A quietly distraught man sits across from a police investigator, who advises him to “sit tight” and reassuringly says, “We’ll find him.” The man, Mark, is a single father whose 14-year-old son, Dustin, has gone missing — not abducted, it seems, but a runaway.

Why did he take off? It’s not clear from the flashbacks we see of the father’s and son’s life together. It had its tense moments, like when Dustin, out on a building job with Mark, started fingering a saw blade and his father exploded. (“You wanna cut off your damn hand?”) But there were also good times, doing things like building a wooden model boat together. And Dustin, whose tidy room displays medals he’s won, baseball cards he’s collected, and a Green Day poster, seems like a well-adjusted kid. But he’s not a very communicative one. We never get a feeling for what went wrong from his perspective. Was it just teenage angst or a serious issue? Did it involve his dad or not?

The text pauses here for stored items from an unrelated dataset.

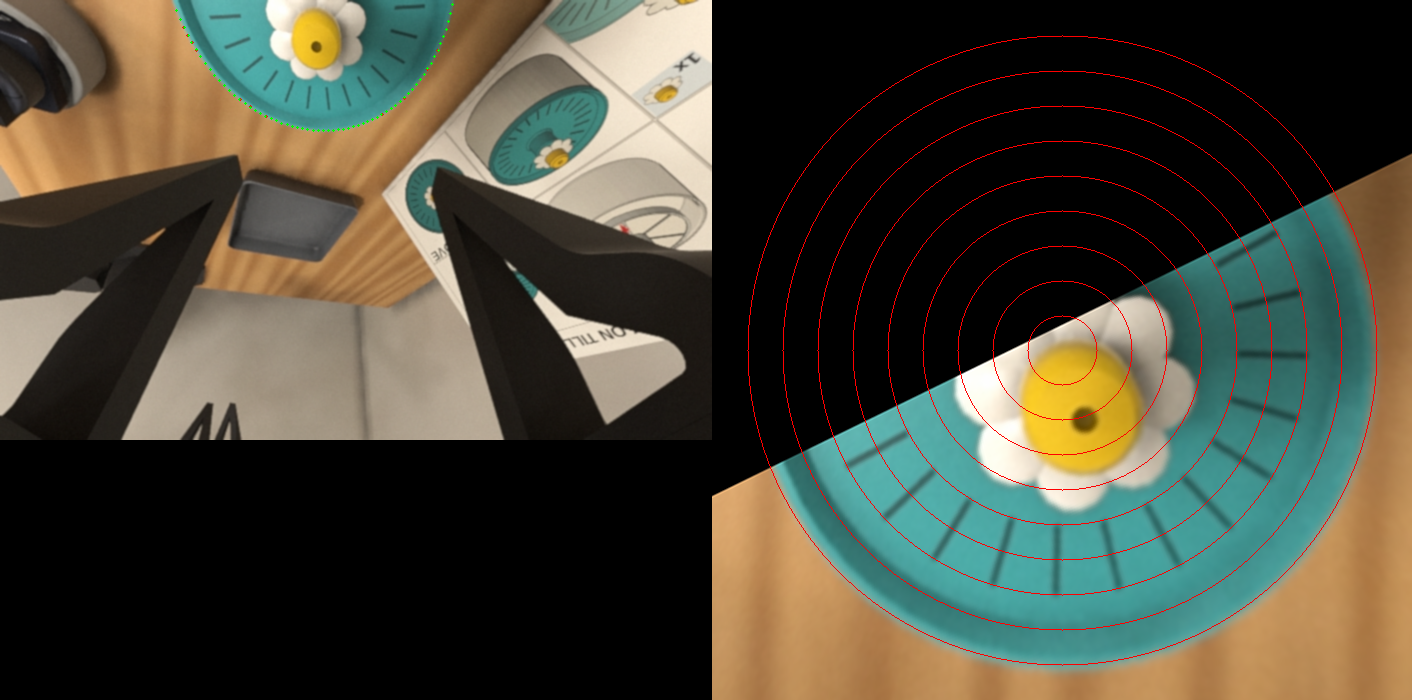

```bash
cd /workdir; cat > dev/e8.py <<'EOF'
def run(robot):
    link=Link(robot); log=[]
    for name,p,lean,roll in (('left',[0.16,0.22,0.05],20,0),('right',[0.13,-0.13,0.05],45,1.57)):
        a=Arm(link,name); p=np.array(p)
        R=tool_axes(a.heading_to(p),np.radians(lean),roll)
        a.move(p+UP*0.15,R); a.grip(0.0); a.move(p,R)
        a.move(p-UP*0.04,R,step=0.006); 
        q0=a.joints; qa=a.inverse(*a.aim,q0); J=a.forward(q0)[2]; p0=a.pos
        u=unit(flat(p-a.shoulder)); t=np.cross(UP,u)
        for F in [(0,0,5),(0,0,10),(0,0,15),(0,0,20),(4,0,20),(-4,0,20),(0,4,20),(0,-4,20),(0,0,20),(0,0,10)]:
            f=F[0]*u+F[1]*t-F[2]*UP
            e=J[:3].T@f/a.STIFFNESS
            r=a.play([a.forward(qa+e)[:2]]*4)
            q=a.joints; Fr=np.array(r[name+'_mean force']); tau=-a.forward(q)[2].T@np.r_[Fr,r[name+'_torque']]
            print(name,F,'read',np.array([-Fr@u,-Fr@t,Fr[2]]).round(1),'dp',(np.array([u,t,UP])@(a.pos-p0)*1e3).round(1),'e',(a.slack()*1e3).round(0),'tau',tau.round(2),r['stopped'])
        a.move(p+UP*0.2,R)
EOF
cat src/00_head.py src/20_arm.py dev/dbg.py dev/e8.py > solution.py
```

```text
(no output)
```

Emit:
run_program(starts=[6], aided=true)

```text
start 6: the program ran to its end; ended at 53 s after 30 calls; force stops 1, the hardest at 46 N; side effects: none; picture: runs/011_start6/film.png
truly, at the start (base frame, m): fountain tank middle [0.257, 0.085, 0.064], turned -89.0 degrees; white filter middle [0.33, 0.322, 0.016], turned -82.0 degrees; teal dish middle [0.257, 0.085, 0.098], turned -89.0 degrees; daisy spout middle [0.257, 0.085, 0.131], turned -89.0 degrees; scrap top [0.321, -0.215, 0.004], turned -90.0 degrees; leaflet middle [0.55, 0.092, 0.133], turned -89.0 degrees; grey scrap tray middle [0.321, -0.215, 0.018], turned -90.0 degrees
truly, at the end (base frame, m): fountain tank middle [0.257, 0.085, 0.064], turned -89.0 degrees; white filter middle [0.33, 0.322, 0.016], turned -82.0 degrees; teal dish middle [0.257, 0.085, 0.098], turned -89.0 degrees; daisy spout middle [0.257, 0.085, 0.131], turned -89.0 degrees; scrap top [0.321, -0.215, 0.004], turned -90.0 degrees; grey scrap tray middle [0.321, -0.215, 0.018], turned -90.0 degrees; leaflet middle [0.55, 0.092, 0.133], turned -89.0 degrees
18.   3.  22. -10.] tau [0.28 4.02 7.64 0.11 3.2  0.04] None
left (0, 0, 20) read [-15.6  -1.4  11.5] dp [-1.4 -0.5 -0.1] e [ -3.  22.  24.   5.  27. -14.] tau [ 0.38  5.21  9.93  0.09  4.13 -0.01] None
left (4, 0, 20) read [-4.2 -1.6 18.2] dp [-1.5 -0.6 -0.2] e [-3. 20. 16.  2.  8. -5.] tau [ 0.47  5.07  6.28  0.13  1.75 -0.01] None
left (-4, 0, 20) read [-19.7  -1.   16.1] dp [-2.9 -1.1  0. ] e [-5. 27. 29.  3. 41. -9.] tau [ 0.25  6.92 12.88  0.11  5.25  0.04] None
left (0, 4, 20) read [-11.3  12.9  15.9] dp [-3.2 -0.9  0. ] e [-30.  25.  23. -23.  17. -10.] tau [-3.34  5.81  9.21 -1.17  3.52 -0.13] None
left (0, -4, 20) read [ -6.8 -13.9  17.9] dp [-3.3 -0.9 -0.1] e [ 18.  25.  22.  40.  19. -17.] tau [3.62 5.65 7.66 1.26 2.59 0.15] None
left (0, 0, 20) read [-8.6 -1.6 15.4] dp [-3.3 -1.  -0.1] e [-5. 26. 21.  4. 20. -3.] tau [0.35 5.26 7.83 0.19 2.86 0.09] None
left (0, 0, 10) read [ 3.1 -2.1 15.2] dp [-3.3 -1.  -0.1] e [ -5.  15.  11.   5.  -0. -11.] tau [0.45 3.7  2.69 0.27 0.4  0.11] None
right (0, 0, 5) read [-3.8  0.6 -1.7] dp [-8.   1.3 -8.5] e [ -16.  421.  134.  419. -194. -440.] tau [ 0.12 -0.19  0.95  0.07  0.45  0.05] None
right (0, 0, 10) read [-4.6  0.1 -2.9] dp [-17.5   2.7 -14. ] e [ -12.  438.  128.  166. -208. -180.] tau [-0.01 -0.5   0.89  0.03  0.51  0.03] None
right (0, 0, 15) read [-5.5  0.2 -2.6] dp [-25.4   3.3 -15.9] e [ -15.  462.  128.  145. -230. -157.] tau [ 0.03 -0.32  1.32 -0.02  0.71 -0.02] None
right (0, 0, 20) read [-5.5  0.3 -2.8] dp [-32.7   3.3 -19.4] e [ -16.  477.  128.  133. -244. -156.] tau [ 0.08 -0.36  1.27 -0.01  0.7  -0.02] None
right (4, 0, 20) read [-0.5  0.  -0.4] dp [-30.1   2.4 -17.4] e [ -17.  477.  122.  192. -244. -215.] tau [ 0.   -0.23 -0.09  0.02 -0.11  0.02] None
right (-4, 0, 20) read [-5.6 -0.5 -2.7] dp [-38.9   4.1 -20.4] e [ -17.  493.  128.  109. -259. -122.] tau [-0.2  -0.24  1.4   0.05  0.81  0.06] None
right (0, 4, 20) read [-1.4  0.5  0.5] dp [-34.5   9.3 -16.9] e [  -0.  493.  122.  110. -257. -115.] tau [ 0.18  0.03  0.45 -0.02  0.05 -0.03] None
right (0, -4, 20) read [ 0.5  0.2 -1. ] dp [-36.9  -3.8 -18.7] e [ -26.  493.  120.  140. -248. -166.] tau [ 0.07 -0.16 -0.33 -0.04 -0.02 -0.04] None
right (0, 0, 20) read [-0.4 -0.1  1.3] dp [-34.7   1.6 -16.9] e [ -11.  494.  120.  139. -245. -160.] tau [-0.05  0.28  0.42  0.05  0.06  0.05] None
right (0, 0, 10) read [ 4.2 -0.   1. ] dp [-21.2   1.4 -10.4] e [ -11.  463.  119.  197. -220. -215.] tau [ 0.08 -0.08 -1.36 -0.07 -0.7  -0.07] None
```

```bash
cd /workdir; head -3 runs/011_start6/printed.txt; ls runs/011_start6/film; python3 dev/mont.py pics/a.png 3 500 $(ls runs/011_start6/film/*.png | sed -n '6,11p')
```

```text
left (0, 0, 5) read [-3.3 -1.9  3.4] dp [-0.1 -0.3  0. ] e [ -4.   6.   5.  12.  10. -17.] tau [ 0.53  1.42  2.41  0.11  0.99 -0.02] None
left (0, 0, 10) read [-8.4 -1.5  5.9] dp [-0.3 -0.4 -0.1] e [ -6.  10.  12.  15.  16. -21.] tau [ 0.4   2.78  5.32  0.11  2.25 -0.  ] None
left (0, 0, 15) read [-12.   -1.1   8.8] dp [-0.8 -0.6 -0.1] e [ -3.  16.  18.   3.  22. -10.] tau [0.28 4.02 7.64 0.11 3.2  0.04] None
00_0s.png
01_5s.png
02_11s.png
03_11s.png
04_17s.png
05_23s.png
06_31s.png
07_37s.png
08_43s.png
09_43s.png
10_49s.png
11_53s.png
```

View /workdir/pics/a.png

Though Joshua Budd is near perfect as the withdrawn Dustin, Thomas Mitchell really carries the film as Mark, putting a world of meaning into a simple turn of his head. Shane Daly also gives a simply-worded but powerful performance as a coworker who tries to help Mark out of his months-long decline.

Chris Barnard, the film’s writer and director, was inspired by a picture of a missing teen, still on display years after he had first seen it. His musings on what the parents must be going through led to this project.

Elizabeth Mudenyo served as producer.

Driftwood was featured in the NSI Online Short Film Festival.